A YogiMama knows that every moment as a mother is an opportunity to deepen her practice, to be in meditation with her eyes open, to drop into whatever position she and her child find themselves, without judgment, to observe and to make it through with appreciation and gratitude.

Being a YogiMama is being present with what life is offering you as if it were the next instruction on the mat. To hold your balance, to increase in flexibility and to deepen the breath so as to not lose your stuff and freak out—the equivalent of falling flat on your face out of standing bow-pulling pose.

Don’t get me wrong: every day is not a perfect day, and there are lots of missed poses and plenty of shallow-breathing attempts at understanding what instruction is actually being given, but if only we can bring awareness back to the breath, again and again, back to the moment and reflect on the lesson, and gain the insight, find the joy, we have once again mastered the day as a YogiMama.

Awkward body positions could be the term coined for YogiMamas who are always finding themselves balancing in various poses due to whatever their child is demanding of them. Whether it’s learning to hold a squirming baby while showering or kissing the booboo of a bawling toddler while stirring spaghetti noodles and talking on the phone. YogiMamas are queens at doing it all and manifesting arms out of places they didn’t know they had them. This is where Mamas who are yogis too can begin to consciously realize that the postures they learned in the studio are only the beginning, that the body can do so much more, that it is required to do so much more, and there are so many other ways in which to stretch and become conscious of stretching.

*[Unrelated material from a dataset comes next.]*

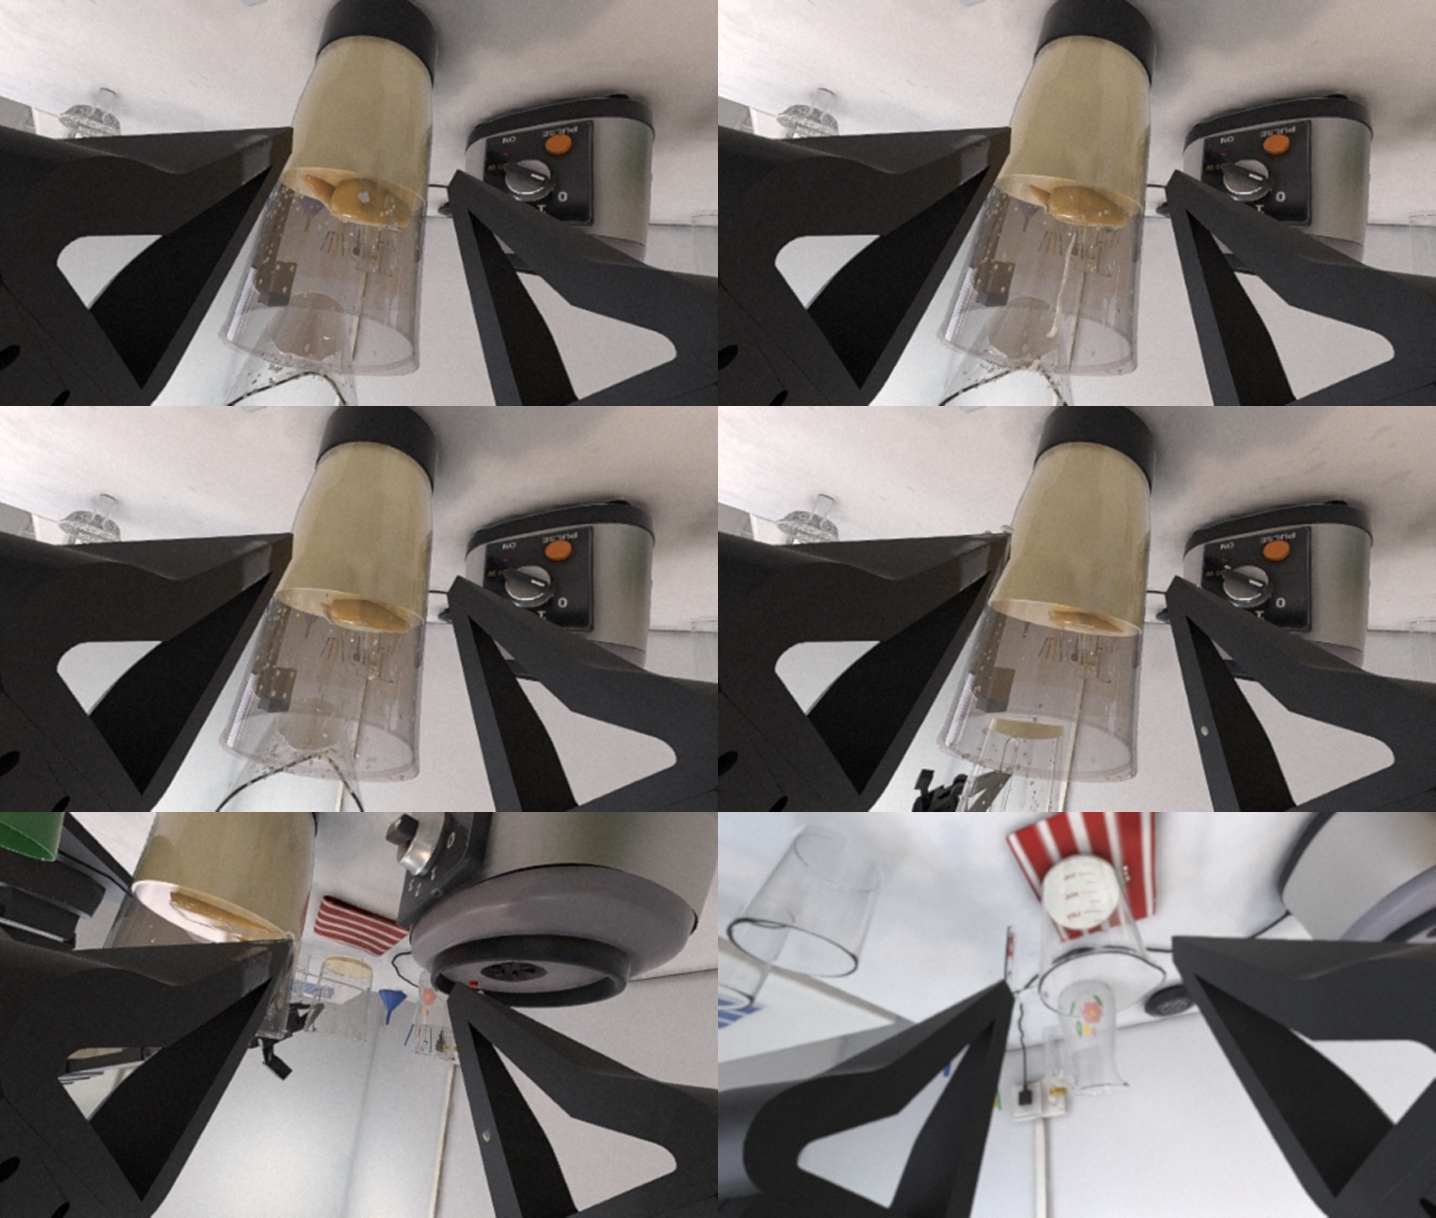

The YogiMama is a yogi all the time—with or without a mat. She is OMmming while her child screams in the back seat because they dropped the quarter machine toy. She is plugging her ears while humming to herself as in Bhramari pranayama while bathing so that she can get a few moments of peace from the 5-year-old banging on the door demanding the iPad. She is curled up in child’s pose next to her baby awake at 3 a.m., just trying to get a little regenerative sleep in while remaining present for her child; and she is standing, legs spread wide apart, stretching her arms wide between the shopping cart in line at the grocery store and her 3-year-old grabbing for chocolate bars off the shelf while the baby in the cart tries to stand up and be relieved from the seated position.

Breathe.

Just Breathe.

YogiMama, you are doing great. Just remember, Yoga is a state of mind. It is the observer mind. Remain the witness and you are succeeding; drop attachment and you are mastering the art of the YogiMama. It’s a beautiful thing.